As the Australian government, like all governments with their own sovereign currency is not fiscally constrained, and can create as many Australian dollars as it chooses (apart from spending excessively locally that inflation results), what would stop the Australian government using ‘created’ $AU to go on an international spending spree to buy up the world’s corporations, property, agricultural land, fine art, precious metals and any other nice to have foreign assets?
To Xanti, Jerry Brown ant Stelios:
Thank you all very much for your answers, I think I understand now. Even though the bond sales reduce the deposits of the ones who buy bonds, this is unlikely to affect the possible inflationary pressure of new demand, as bonds are very liquid and the households already had a desire for savings. And the overall amount of assets still rise no matter what.
Thanks again!
No surprise here. All the IMF presidents are European.

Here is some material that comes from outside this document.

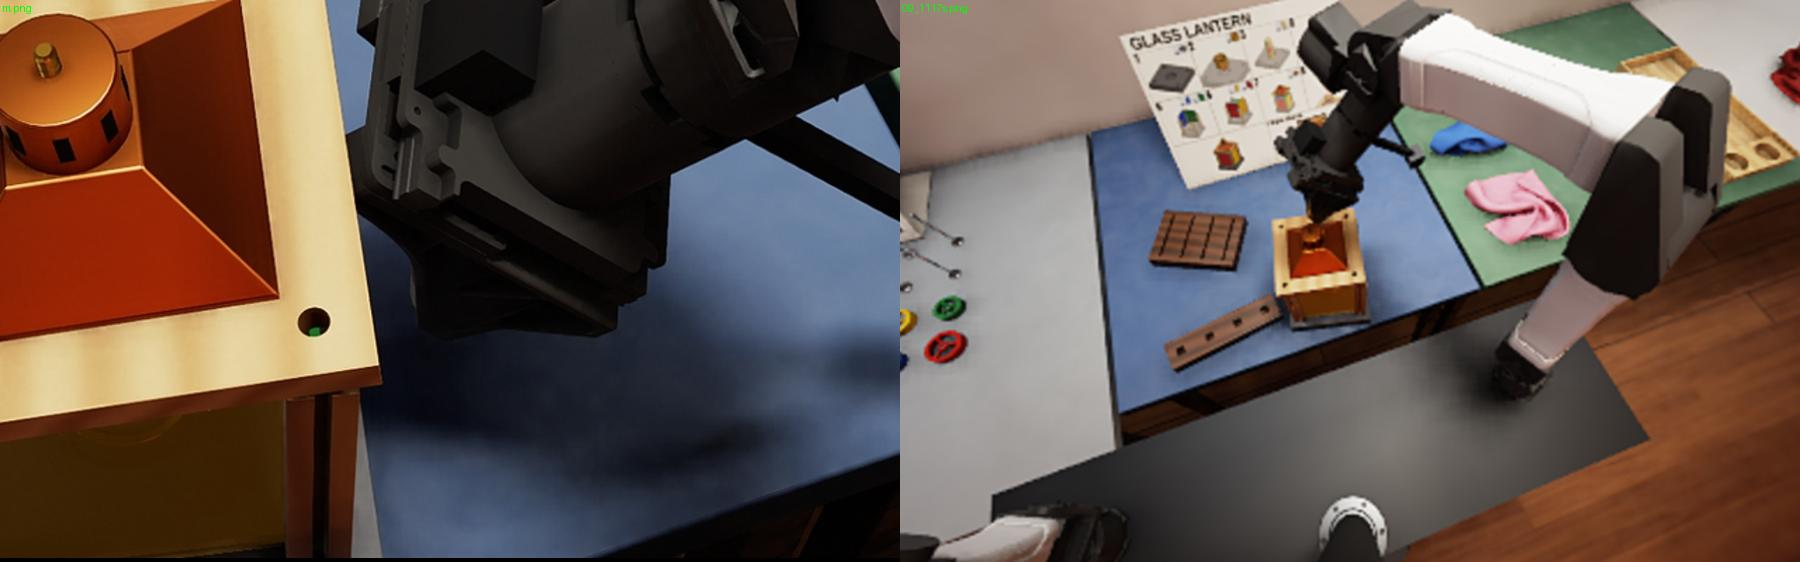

Most have been ministers in cabinets. The last three, Rodrigo Rato, Dominique Strauss-Kahn and Christine Lagarde have demonstrated reckless behavior and connivance with corruption. Rato has been incarcerated several times and is being prosecuted in several corruption cases. Strauss-Kahn is a lecherous rapist. Lagarde was involved in the Tapie case. How can anything decent come out of that organization?
Andreas Bimba,
When Australia sells the world it’s resources that it has produced it gets paid in the local currency and this sits in the buyers central bank. So Australia does not need to create $AU to go on a world wide spending spree.
a) Australia can then buy goods and services in that country using the newly acquired local currency
b) Save that currency by buying a bond to earn interest
c) Move it back home and change it to $AU
So what stops Australia via option a) from buying world’s corporations, property, agricultural land, fine art, precious metals and any other nice to have foreign assets?
Rules that the buying country sets in place. If you want to play in their sandbox you have to play by their rules. Australians are banned from buying many things with their excess savings that they acquire via trade. Probably monitored by the merger and acquisition authorities.
You can see the problems it can cause first hand if not monitored correctly. How many Australian exporters own housing in New Zealand, New York, Beijing because they wanted a better investment on their export savings rather than buying a foreign government bond. That then push up house prices that locals can’t afford to buy for example ?
U.S. panel wants to ban China from buying American firms with their export ” $ savings”
http://money.cnn.com/2016/11/17/investing/us-commission-china-state-owned-companies-takeovers/index.html
OTOH, its the IMF itself that has produced this criticism. The thesis that the IMF was run by malicious individuals and hence these people deserve jail time is rather undercut by that fact – the issue is much more systemic than that, as the evaluation argues.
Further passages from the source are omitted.